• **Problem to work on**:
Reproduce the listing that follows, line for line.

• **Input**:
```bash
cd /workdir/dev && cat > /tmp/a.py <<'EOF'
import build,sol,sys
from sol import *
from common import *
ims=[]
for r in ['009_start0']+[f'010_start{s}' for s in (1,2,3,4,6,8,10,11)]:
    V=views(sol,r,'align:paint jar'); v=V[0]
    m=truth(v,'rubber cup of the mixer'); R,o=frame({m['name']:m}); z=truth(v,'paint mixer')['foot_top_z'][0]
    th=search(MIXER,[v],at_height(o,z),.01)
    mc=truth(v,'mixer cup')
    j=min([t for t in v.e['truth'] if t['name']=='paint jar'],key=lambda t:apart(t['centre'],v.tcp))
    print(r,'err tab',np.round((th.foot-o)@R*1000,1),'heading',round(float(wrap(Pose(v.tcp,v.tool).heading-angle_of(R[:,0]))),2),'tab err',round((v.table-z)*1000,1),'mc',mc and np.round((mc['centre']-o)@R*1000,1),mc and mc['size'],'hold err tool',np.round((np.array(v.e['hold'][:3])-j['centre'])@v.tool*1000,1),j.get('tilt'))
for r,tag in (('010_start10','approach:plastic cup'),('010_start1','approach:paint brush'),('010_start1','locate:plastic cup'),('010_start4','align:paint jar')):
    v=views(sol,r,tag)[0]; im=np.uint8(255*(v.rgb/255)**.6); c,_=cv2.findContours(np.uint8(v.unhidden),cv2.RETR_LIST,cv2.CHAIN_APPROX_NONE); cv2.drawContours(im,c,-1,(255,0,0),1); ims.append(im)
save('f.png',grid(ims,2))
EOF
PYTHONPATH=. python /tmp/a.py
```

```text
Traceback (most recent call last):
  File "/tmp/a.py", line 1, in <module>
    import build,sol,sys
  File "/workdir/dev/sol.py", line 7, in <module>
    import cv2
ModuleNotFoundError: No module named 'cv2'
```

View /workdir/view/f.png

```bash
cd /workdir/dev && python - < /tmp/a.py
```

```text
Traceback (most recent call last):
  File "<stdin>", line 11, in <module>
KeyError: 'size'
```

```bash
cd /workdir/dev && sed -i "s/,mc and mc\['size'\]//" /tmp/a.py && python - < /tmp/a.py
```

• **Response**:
```bash
cd /workdir/dev && cat > /tmp/a.py <<'EOF'
import build,sol,sys
from sol import *
from common import *
ims=[]
for r in ['009_start0']+[f'010_start{s}' for s in (1,2,3,4,6,8,10,11)]:
    V=views(sol,r,'align:paint jar'); v=V[0]
    m=truth(v,'rubber cup of the mixer'); R,o=frame({m['name']:m}); z=truth(v,'paint mixer')['foot_top_z'][0]
    th=search(MIXER,[v],at_height(o,z),.01)
    mc=truth(v,'mixer cup')
    j=min([t for t in v.e['truth'] if t['name']=='paint jar'],key=lambda t:apart(t['centre'],v.tcp))
    print(r,'err tab',np.round((th.foot-o)@R*1000,1),'heading',round(float(wrap(Pose(v.tcp,v.tool).heading-angle_of(R[:,0]))),2),'tab err',round((v.table-z)*1000,1),'mc',mc and np.round((mc['centre']-o)@R*1000,1),mc and mc['size'],'hold err tool',np.round((np.array(v.e['hold'][:3])-j['centre'])@v.tool*1000,1),j.get('tilt'))
for r,tag in (('010_start10','approach:plastic cup'),('010_start1','approach:paint brush'),('010_start1','locate:plastic cup'),('010_start4','align:paint jar')):
    v=views(sol,r,tag)[0]; im=np.uint8(255*(v.rgb/255)**.6); c,_=cv2.findContours(np.uint8(v.unhidden),cv2.RETR_LIST,cv2.CHAIN_APPROX_NONE); cv2.drawContours(im,c,-1,(255,0,0),1); ims.append(im)
save('f.png',grid(ims,2))
EOF
PYTHONPATH=. python /tmp/a.py
```

```text
Traceback (most recent call last):
  File "/tmp/a.py", line 1, in <module>
    import build,sol,sys
  File "/workdir/dev/sol.py", line 7, in <module>
    import cv2
ModuleNotFoundError: No module named 'cv2'
```

View /workdir/view/f.png

```bash
cd /workdir/dev && python - < /tmp/a.py
```

```text
Traceback (most recent call last):
  File "<stdin>", line 11, in <module>
KeyError: 'size'
```

```bash
cd /workdir/dev && sed -i "s/,mc and mc\['size'\]//" /tmp/a.py && python - < /tmp/a.py
```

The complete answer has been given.